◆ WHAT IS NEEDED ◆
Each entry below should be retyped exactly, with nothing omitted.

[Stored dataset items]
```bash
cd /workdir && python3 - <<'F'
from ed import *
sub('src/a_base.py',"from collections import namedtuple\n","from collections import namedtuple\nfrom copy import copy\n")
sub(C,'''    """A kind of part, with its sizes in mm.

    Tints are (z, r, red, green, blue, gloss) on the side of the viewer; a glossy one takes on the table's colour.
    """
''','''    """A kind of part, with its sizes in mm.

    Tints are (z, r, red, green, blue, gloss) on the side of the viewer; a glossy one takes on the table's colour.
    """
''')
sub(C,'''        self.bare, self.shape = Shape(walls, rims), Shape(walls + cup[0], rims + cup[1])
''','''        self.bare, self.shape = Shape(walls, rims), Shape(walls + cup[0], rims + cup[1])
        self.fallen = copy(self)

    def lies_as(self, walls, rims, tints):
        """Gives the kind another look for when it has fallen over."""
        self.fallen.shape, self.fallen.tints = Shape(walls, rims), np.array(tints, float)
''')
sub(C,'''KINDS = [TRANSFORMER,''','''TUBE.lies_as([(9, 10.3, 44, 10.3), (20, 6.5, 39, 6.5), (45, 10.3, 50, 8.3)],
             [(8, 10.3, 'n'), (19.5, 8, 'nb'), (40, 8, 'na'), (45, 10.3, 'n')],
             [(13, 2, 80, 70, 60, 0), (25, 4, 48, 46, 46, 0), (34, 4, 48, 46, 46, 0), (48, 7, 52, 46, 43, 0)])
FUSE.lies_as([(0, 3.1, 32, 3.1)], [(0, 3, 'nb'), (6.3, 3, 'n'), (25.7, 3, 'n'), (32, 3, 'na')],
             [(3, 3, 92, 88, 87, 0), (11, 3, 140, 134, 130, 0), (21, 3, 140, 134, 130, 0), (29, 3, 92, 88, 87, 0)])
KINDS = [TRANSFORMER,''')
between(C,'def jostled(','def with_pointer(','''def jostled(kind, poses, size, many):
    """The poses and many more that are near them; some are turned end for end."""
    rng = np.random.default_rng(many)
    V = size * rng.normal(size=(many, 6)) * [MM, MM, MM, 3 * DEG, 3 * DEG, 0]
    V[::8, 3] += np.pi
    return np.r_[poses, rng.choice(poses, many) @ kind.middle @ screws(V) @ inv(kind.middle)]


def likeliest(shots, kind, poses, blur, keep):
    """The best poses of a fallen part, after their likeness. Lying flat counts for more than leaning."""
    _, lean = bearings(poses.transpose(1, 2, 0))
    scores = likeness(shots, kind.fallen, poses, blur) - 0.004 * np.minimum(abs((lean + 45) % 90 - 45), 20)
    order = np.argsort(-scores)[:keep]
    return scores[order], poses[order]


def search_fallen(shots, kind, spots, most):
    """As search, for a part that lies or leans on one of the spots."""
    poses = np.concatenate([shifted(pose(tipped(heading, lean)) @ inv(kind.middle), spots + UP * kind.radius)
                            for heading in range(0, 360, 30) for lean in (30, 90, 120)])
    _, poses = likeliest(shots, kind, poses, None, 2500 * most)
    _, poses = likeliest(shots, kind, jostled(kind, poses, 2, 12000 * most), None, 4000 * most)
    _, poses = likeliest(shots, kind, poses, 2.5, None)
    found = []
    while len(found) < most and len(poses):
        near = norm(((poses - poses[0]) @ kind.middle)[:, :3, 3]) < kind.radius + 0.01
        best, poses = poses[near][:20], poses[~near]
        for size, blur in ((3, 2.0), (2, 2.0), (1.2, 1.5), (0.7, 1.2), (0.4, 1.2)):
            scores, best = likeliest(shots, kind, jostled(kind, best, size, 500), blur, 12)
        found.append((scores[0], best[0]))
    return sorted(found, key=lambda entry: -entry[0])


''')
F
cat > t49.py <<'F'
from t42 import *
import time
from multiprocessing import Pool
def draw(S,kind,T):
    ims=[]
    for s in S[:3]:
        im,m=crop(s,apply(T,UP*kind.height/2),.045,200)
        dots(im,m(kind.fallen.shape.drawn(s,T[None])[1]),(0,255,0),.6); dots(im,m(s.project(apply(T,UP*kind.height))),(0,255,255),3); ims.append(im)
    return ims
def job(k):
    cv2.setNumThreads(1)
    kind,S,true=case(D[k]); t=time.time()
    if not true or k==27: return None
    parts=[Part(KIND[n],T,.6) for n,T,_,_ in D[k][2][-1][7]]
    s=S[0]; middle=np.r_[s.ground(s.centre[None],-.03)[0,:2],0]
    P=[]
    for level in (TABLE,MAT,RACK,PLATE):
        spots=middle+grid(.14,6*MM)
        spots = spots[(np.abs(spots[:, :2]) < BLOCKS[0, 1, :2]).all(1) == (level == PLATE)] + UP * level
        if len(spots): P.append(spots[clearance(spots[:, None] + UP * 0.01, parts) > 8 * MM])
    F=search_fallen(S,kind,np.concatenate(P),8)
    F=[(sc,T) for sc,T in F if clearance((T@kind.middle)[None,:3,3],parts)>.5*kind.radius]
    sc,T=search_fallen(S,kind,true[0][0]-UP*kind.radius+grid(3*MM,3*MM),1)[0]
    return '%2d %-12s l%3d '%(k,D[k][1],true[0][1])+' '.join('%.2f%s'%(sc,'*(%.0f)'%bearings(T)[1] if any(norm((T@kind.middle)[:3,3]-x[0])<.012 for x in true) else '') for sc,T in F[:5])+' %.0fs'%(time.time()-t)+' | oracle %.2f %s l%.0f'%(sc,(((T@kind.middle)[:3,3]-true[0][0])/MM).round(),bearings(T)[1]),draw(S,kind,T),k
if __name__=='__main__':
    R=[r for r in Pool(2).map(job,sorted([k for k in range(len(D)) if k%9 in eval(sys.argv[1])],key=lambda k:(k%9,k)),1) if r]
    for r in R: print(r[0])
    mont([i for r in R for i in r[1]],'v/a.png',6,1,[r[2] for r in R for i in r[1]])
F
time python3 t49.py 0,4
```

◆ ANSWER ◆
```bash
cd /workdir && python3 - <<'F'
from ed import *
sub('src/a_base.py',"from collections import namedtuple\n","from collections import namedtuple\nfrom copy import copy\n")
sub(C,'''    """A kind of part, with its sizes in mm.

    Tints are (z, r, red, green, blue, gloss) on the side of the viewer; a glossy one takes on the table's colour.
    """
''','''    """A kind of part, with its sizes in mm.

    Tints are (z, r, red, green, blue, gloss) on the side of the viewer; a glossy one takes on the table's colour.
    """
''')
sub(C,'''        self.bare, self.shape = Shape(walls, rims), Shape(walls + cup[0], rims + cup[1])
''','''        self.bare, self.shape = Shape(walls, rims), Shape(walls + cup[0], rims + cup[1])
        self.fallen = copy(self)

    def lies_as(self, walls, rims, tints):
        """Gives the kind another look for when it has fallen over."""
        self.fallen.shape, self.fallen.tints = Shape(walls, rims), np.array(tints, float)
''')
sub(C,'''KINDS = [TRANSFORMER,''','''TUBE.lies_as([(9, 10.3, 44, 10.3), (20, 6.5, 39, 6.5), (45, 10.3, 50, 8.3)],
             [(8, 10.3, 'n'), (19.5, 8, 'nb'), (40, 8, 'na'), (45, 10.3, 'n')],
             [(13, 2, 80, 70, 60, 0), (25, 4, 48, 46, 46, 0), (34, 4, 48, 46, 46, 0), (48, 7, 52, 46, 43, 0)])
FUSE.lies_as([(0, 3.1, 32, 3.1)], [(0, 3, 'nb'), (6.3, 3, 'n'), (25.7, 3, 'n'), (32, 3, 'na')],
             [(3, 3, 92, 88, 87, 0), (11, 3, 140, 134, 130, 0), (21, 3, 140, 134, 130, 0), (29, 3, 92, 88, 87, 0)])
KINDS = [TRANSFORMER,''')
between(C,'def jostled(','def with_pointer(','''def jostled(kind, poses, size, many):
    """The poses and many more that are near them; some are turned end for end."""
    rng = np.random.default_rng(many)
    V = size * rng.normal(size=(many, 6)) * [MM, MM, MM, 3 * DEG, 3 * DEG, 0]
    V[::8, 3] += np.pi
    return np.r_[poses, rng.choice(poses, many) @ kind.middle @ screws(V) @ inv(kind.middle)]


def likeliest(shots, kind, poses, blur, keep):
    """The best poses of a fallen part, after their likeness. Lying flat counts for more than leaning."""
    _, lean = bearings(poses.transpose(1, 2, 0))
    scores = likeness(shots, kind.fallen, poses, blur) - 0.004 * np.minimum(abs((lean + 45) % 90 - 45), 20)
    order = np.argsort(-scores)[:keep]
    return scores[order], poses[order]


def search_fallen(shots, kind, spots, most):
    """As search, for a part that lies or leans on one of the spots."""
    poses = np.concatenate([shifted(pose(tipped(heading, lean)) @ inv(kind.middle), spots + UP * kind.radius)
                            for heading in range(0, 360, 30) for lean in (30, 90, 120)])
    _, poses = likeliest(shots, kind, poses, None, 2500 * most)
    _, poses = likeliest(shots, kind, jostled(kind, poses, 2, 12000 * most), None, 4000 * most)
    _, poses = likeliest(shots, kind, poses, 2.5, None)
    found = []
    while len(found) < most and len(poses):
        near = norm(((poses - poses[0]) @ kind.middle)[:, :3, 3]) < kind.radius + 0.01
        best, poses = poses[near][:20], poses[~near]
        for size, blur in ((3, 2.0), (2, 2.0), (1.2, 1.5), (0.7, 1.2), (0.4, 1.2)):
            scores, best = likeliest(shots, kind, jostled(kind, best, size, 500), blur, 12)
        found.append((scores[0], best[0]))
    return sorted(found, key=lambda entry: -entry[0])


''')
F
cat > t49.py <<'F'
from t42 import *
import time
from multiprocessing import Pool
def draw(S,kind,T):
    ims=[]
    for s in S[:3]:
        im,m=crop(s,apply(T,UP*kind.height/2),.045,200)
        dots(im,m(kind.fallen.shape.drawn(s,T[None])[1]),(0,255,0),.6); dots(im,m(s.project(apply(T,UP*kind.height))),(0,255,255),3); ims.append(im)
    return ims
def job(k):
    cv2.setNumThreads(1)
    kind,S,true=case(D[k]); t=time.time()
    if not true or k==27: return None
    parts=[Part(KIND[n],T,.6) for n,T,_,_ in D[k][2][-1][7]]
    s=S[0]; middle=np.r_[s.ground(s.centre[None],-.03)[0,:2],0]
    P=[]
    for level in (TABLE,MAT,RACK,PLATE):
        spots=middle+grid(.14,6*MM)
        spots = spots[(np.abs(spots[:, :2]) < BLOCKS[0, 1, :2]).all(1) == (level == PLATE)] + UP * level
        if len(spots): P.append(spots[clearance(spots[:, None] + UP * 0.01, parts) > 8 * MM])
    F=search_fallen(S,kind,np.concatenate(P),8)
    F=[(sc,T) for sc,T in F if clearance((T@kind.middle)[None,:3,3],parts)>.5*kind.radius]
    sc,T=search_fallen(S,kind,true[0][0]-UP*kind.radius+grid(3*MM,3*MM),1)[0]
    return '%2d %-12s l%3d '%(k,D[k][1],true[0][1])+' '.join('%.2f%s'%(sc,'*(%.0f)'%bearings(T)[1] if any(norm((T@kind.middle)[:3,3]-x[0])<.012 for x in true) else '') for sc,T in F[:5])+' %.0fs'%(time.time()-t)+' | oracle %.2f %s l%.0f'%(sc,(((T@kind.middle)[:3,3]-true[0][0])/MM).round(),bearings(T)[1]),draw(S,kind,T),k
if __name__=='__main__':
    R=[r for r in Pool(2).map(job,sorted([k for k in range(len(D)) if k%9 in eval(sys.argv[1])],key=lambda k:(k%9,k)),1) if r]
    for r in R: print(r[0])
    mont([i for r in R for i in r[1]],'v/a.png',6,1,[r[2] for r in R for i in r[1]])
F
time python3 t49.py 0,4
```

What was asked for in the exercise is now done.